Freitag, 11. Mai 2012

Wer braucht schon online-BürgerInnenbeteiligung?

Mit Landeshauptmann Günther Platter nimmt Tirol freiwillig und immer mehr die rote Laterne unter den österreichischen Bundesländern in die Hand. Im gestrigen Landtag folgte wieder so ein Beispiel: Sogar der Nationalrat kennt inzwischen die Möglichkeit, online BürgerInneninitiativen und Petitionen online einzubringen und zu unterstützen, nämlich hier.

Das ist ein wichtiges Instrument für PolitikerInnen, um Anregungen aus der Bevölkerung zu bekommen und gleich zu sehen, ob die Anliegen breit unterstützt werden.
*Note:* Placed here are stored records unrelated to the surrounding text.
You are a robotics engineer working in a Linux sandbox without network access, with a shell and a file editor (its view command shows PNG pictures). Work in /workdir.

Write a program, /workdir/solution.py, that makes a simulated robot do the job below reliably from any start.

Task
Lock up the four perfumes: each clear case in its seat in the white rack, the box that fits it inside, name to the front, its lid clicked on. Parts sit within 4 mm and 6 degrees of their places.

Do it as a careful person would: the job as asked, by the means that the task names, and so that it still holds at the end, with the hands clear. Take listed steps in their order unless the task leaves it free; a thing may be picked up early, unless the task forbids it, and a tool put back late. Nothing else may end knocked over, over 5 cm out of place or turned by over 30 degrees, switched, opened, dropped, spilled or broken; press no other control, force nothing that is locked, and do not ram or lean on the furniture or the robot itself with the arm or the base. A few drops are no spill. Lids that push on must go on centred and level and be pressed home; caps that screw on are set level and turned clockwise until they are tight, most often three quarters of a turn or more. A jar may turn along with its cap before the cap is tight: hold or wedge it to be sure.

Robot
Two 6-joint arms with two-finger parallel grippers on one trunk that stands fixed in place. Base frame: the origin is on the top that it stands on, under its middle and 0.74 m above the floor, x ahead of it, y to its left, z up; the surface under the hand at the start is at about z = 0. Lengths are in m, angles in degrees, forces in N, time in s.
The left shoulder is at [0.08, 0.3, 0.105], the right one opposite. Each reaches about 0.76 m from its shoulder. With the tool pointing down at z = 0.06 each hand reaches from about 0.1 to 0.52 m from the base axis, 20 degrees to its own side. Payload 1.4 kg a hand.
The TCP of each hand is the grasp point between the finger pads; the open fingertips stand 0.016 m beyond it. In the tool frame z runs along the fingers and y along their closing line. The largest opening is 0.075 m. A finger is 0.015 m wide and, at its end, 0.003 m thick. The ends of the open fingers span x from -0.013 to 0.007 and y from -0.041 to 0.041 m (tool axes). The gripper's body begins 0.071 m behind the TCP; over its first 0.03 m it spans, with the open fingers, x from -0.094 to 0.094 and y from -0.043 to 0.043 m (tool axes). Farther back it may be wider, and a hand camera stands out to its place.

BürgerInnen sehen auch gleich, welche Anliegen von anderen an die Politik herangetragen werden. Kurzum: Ein unschätzbarer Vorteil seit der Entwicklung des Internets. Das war früher nicht möglich und ist heute ganz einfach.

Wenn politische Parteien Entwicklungen wie diese nicht sehen und unterstützen, dann ist ihnen nicht zu helfen. Im gestrigen Landtag kam mein entsprechender Antrag zur Behandlung. Ich habe ihn erklärt, zustimmendes Nicken geerntet und dann: hat sich niemand von den AbgeordnetenkollegInnen dazu gemeldet, und die Regierungskoalition aus ÖVP und SPÖ hat den Antrag kommentarlos abgelehnt.

Wer braucht schon diese lästigen BürgerInnen? Die behindern und PolitikerInnen ja nur bei unserer wichtigen Tätigkeit für - ja, für wen denn? Schon wieder dieses lästige Volk.

Ähnlich wie dieser Online-Initiative ging es übrigens auch meinem ersten Antrag, die Sitzungen des Landtags live im Internet zu streamen. Ich habe dort nicht locker gelassen, und inzwischen gibt es das Streaming, und ich werde auch bei der Online-BürgerInnenbeteiligung nicht locker lassen.

Kommentare:

Anonym hat gesagt…

Kannst den Antrag online stellen? Vielleicht war er ja zu kompliziert formuliert ;)

Eine Twitter oder Facebook oder anonyme Kommentarfunktion wär beim Stream noch cool.

Anonym hat gesagt…

man muss damit vorsichtig sein - was glaubst wohl was herauskommt, lässt man abstimmen ob sich marokkanische drogendealer wieder vertschüssen sollten oder nicht - oder ob wir noch einmal 1,5 milliarden euro den griechen zahlen sollen?
adenauer sagte einmal,hätt ich immer aufs volk gehört, wäre deutschland weder eine westmacht noch bei der eu.
politik heisst auch führen und nicht nur dem volk nach dem maul reden. und dazu brauchts intelligenz und kein internet.
wenn du über jeden laubfrosch tirolweit abstimmen lässt verkommt die regierung zu einem witz.
selbstverständlich mehr bürgerbeteiligung - aber eben seriös und nach schweizer vorbild. und nicht schnell was von den piraten abkupfern, die im übrigen eine ganz andere piolitik als die etablierten parteien - zu der auch die grünen zählen - machen.

Anonym hat gesagt…

fi hat seit 2000 die hälfte der wähler verloren. passiert das der ach so bösen övp, ist der/die verantwortliche weg - das war bei der övp noch immer der fall.

bei der fi wird aber seit sie halb so stark wie 2000 ist in alter ostblockmanier diktiert.

Patrick Volz hat gesagt…

Online BürgerInneninitiativen und Petitionen Online sind zahnlos. Nur die persönliche Unterschrift am Amt/oder auf einer Unterschriftenliste zeigt, dass jemand eine Sache unterstützt.
Sinnvoll wäre eine Auflistung der Petitionen auf der Netzseite des Landtages, mit der Möglichkeit, dass der österr.Staatsbürger diese auf dem Gemeindeamt mit seiner Unterschrift unterstützen kann.